Immer mehr Streifenwagen der Polizei verfolgten ihn, um ihn zu stoppen. Nach einer Irrfahrt durch Kiel, bei der es zu Beinaheunfällen und Zusammenstößen mit Polizeiwagen kam, endete die Fahrt in einem Gitter am Straßenrand. Ein Polizeiauto habe er absichtlich gerammt, bevor er mit dem schon demolierten Rettungswagen in einen Treppenaufgang krachte, so das Gericht.
Dort habe er aber nicht aufgegeben, sondern eine Polizeibeamtin als Geisel gefordert. Erst kurz nach vier Uhr morgens konnten ihn Einsatzkräfte der Polizei festnehmen. Sprengsätze und Waffen hatte er nicht bei sich.
Richter beschreibt schwierige Kindheit des Angeklagten
Der Vorsitzende Richter beschrieb in seiner Urteilsbegründung auch die schwierige Kindheit des Angeklagten, der immer wieder in Heimen, bei Pflegeeltern und in psychiatrischen Einrichtungen gewesen sei. Seit April 2024 sei er ohne festen Wohnsitz in Hamburg gewesen.
Wegen einer „erheblichen Einschränkung der Steuerungsfähigkeit“ des Angeklagten habe man die Unterbringung in einem psychiatrischen Krankenhaus beschlossen, zusätzlich zur Haftstrafe, sagte der Richter. Eine Therapie sei notwendig.
Brief des Angeklagten ans Gericht
Der Angeklagte hatte dem Gericht noch einen Brief geschrieben, der kurz vor der Urteilsbegründung verlesen wurde. Er habe sich vorgenommen, sein Leben in die Hand zu nehmen, schrieb er.

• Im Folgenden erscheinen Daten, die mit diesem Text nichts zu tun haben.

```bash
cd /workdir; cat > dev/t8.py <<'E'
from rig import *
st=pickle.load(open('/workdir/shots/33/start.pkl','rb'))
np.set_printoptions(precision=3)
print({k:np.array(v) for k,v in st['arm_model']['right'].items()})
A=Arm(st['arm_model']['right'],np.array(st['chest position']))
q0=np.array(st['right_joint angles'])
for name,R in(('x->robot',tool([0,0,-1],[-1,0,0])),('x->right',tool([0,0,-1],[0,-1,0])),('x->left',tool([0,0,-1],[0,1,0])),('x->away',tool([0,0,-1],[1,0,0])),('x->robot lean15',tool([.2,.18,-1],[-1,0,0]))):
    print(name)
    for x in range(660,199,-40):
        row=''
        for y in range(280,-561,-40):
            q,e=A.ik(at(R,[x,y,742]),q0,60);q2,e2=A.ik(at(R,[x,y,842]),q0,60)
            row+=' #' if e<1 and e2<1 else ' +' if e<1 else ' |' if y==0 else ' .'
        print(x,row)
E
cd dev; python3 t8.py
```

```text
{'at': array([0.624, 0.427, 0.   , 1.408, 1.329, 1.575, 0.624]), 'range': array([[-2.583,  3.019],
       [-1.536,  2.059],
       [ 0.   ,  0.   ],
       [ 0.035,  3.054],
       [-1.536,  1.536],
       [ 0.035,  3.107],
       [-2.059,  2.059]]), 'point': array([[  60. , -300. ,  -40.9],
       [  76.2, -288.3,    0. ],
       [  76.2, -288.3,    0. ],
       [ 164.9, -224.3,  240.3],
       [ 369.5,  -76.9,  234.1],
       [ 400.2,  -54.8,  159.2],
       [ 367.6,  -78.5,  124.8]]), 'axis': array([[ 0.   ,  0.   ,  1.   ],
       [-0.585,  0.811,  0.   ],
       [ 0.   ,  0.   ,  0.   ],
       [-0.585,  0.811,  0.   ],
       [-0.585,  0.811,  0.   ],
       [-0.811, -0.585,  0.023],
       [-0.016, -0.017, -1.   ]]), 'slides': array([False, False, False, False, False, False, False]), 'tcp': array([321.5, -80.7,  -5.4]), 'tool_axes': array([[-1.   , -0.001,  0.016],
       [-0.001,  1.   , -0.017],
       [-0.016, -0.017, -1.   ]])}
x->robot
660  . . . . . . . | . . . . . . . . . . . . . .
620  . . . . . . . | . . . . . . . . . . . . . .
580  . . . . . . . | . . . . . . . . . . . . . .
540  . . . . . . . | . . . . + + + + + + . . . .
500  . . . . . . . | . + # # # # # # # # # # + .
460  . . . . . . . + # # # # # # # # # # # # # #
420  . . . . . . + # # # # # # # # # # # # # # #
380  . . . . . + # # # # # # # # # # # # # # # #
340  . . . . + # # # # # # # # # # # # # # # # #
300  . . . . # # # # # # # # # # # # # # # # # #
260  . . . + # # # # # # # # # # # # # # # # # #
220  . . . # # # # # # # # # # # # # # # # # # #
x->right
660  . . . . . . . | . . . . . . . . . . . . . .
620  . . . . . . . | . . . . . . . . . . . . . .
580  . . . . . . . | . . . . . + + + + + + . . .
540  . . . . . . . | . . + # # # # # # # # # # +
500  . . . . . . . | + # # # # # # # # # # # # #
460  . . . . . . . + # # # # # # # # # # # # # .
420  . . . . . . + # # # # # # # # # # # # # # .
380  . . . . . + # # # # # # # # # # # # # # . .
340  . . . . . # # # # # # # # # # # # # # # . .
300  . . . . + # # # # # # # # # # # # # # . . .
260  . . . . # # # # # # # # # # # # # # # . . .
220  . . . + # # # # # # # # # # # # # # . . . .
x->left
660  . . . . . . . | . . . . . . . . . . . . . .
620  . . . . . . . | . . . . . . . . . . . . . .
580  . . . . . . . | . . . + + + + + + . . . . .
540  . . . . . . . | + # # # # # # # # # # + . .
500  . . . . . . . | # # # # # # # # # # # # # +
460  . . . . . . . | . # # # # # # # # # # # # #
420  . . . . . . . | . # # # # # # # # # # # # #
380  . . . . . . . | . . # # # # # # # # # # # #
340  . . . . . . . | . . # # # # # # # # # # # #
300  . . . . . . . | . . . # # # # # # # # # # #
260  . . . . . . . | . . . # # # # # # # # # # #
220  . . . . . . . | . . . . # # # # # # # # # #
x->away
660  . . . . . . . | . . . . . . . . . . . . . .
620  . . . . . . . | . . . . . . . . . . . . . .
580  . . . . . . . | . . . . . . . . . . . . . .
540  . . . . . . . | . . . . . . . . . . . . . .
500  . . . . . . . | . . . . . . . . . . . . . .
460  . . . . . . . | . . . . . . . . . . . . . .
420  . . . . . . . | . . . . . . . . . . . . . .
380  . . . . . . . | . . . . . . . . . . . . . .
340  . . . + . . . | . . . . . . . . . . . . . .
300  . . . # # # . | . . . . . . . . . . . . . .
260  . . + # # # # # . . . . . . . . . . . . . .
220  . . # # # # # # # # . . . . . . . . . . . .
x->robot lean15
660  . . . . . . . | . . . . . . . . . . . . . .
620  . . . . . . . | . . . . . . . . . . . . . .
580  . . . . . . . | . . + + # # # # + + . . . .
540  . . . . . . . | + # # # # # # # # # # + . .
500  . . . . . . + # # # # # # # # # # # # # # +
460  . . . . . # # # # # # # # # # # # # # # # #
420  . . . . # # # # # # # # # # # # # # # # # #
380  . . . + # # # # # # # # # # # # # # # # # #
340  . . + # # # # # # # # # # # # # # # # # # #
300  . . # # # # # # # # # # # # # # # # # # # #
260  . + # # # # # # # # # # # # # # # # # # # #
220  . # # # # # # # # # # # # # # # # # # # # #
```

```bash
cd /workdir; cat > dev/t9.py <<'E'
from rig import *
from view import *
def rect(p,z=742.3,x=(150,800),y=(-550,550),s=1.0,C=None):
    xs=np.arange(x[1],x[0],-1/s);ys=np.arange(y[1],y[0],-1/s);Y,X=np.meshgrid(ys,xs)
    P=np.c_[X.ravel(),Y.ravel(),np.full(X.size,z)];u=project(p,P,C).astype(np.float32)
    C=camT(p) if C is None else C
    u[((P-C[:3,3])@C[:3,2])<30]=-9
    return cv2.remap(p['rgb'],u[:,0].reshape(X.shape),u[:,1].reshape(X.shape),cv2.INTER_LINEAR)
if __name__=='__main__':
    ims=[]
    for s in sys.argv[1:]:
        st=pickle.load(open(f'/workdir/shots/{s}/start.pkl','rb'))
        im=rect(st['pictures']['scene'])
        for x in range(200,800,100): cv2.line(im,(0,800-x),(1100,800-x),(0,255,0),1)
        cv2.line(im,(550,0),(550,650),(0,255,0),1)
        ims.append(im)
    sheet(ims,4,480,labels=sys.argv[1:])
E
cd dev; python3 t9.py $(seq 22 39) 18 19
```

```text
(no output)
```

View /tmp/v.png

Mit dem Urteil blieb das Gericht leicht unter der Forderung der Staatsanwaltschaft, die eine Freiheitsstrafe von drei Jahren und sechs Monaten, die Unterbringung in der Psychiatrie und eine Sperre für eine mögliche Fahrerlaubnis von drei Jahren gefordert hatte. Die Vertreterin der Staatsanwaltschaft sah in dem Brief „manipulatives Verhalten“ des Angeklagten.
Das Urteil ist nicht rechtskräftig. Der Verteidiger des Angeklagten kündigte gleich nach dem Urteil auf dpa-Anfrage an, in Berufung zu gehen. Dabei gehe es um die Unterbringung in einer psychiatrischen Klinik.